Thursday, September 11, 2003

Those of you eagerly waiting for my next batch of homemade hooch (a Shiraz), I bought a hydrometer to check it out because I thought it stopped fermenting too early. Turns out it didn't (warm weather made it finish early); so it's still on track to be ready by Thanksgiving.

Too busy to engage in much philosophical discourse today, so here's more from AMONG US:

Mild-mannered, with a rumpled air of a scientist, WAYNE BEAUBIER sits in an easy chair, overstuffed bookcases over his shoulder. He adjusts his glasses as he talks.
I met Billy D'Amato when he hired me as a consultant for his film "Space Cannibals." Well, it was not called that at the time, but that's what it ended up.
The film deals with the alien abduction phenomena, which I had been studying at the time. I will say that although sexual contact between abductors and abductees is not unprecedented, it certainly is featured rather prominently in the final project.

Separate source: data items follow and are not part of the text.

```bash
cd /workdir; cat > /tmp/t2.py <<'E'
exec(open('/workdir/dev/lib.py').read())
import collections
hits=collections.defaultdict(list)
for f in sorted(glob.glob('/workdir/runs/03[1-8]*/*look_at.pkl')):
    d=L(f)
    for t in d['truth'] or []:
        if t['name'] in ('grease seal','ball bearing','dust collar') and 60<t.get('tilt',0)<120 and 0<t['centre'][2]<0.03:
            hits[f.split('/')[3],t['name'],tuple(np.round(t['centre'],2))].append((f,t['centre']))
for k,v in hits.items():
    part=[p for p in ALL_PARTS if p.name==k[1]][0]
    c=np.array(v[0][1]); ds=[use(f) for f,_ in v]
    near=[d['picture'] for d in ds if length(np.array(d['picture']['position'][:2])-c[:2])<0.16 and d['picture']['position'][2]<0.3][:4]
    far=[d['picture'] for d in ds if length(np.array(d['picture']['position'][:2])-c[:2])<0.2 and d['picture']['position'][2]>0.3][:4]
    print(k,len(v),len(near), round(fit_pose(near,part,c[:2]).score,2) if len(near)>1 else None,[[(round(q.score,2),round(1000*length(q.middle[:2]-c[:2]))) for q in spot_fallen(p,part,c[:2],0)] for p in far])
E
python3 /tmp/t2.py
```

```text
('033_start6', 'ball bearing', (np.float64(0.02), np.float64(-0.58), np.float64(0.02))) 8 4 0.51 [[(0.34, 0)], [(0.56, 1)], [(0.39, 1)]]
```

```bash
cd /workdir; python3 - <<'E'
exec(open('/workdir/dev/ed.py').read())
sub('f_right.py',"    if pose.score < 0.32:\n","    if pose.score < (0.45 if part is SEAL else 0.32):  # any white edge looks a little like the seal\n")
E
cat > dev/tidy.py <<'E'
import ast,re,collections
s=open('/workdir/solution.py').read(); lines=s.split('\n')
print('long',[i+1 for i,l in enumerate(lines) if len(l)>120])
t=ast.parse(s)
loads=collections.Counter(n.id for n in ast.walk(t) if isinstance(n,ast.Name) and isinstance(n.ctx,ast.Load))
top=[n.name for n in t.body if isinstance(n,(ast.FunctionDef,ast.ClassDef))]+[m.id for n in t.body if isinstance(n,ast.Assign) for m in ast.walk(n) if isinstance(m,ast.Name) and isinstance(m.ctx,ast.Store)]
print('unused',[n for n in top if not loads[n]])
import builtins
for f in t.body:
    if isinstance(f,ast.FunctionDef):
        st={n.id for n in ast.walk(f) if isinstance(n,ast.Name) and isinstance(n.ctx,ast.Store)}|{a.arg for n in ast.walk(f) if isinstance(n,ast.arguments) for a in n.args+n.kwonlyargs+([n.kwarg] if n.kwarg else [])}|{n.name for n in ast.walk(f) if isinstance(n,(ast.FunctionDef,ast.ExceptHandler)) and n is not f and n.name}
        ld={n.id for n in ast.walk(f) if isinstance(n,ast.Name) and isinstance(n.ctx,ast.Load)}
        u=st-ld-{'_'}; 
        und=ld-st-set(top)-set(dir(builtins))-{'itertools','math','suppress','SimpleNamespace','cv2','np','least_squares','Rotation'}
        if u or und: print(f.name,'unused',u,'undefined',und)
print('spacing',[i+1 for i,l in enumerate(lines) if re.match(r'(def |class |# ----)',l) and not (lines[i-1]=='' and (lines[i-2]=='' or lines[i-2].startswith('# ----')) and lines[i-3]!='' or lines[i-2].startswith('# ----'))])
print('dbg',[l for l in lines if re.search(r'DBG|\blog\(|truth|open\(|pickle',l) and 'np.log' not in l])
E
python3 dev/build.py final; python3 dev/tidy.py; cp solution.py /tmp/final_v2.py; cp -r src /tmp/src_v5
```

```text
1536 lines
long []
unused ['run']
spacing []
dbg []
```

As is, of course, cannibalism. Then again, Billy said that he had the investors to think about. But Billy told me this new project would be different. It would be based on reality.
Wayne, in a suit and tie and carrying a black satchel, walks somewhat rigidly down a long trail, his face an odd expressionless mask. He stops rather abruptly and looks down.
From Wayne's POV, we see a large, deep, muddy footprint in the trail, with faint steam rising from it.
Wayne shakes his head and crouches down.
My partner is wrong. This is the creature that has his wife. Not those crazy bikers.
Wayne opens the satchel and takes out some tools.
A sequence of shots reveals Wayne carefully mixing a plaster and filling the footprint.
Nearby, a hairy paw moves some branches aside, revealing Wayne concentrating on his work.
In a few moments, we see Wayne pulling a perfect plaster cast of the creature's foot from the ground. He nods solemnly.
This will be all the proof I need.
A twig SNAPS behind him, and Wayne's eyes open wide. He gradually turns his head to peer behind him.
The trail is empty.
Wayne EXPELS a long breath and gets to his feet.
Suddenly, the forest is shattered by an unearthly ROAR.
Wayne looks around wildly, then begins a stiff-legged run-walk away, with the plaster cast tucked under one arm.
Another ROAR splits the silence, from somewhere behind. Wayne glances over his shoulder and picks up the pace.
Suddenly he runs headlong into a hairy chest.
Feature Wayne's warbling SCREAM. He drops the plaster cast.
Feature a hairy paw coming down.
Feature a gout of blood splashing the fallen cast.
The camera lingers.
Yes, I played Agent Rayl in "Bride of Bigfoot." It was a bit part, really.
Wayne showcases a plaster cast he has hanging on the wall.
I must admit that there were some elements of the film that were not entirely...realistic. For instance, there have been very, very few instances of a bigfoot attacking a human. And the whole sequence with--uh--with the...the girls and the hot tub. But I was proud of my part, because I showed how real plaster casts are made. Like this one, recovered from La Crosse, Wisconsin. And I have one from Tell City, Indiana, that I made myself, from a print left there. I have had many people look at them. There are always people who think they can tell you what it isn't...but fewer who think they can tell you exactly what it is.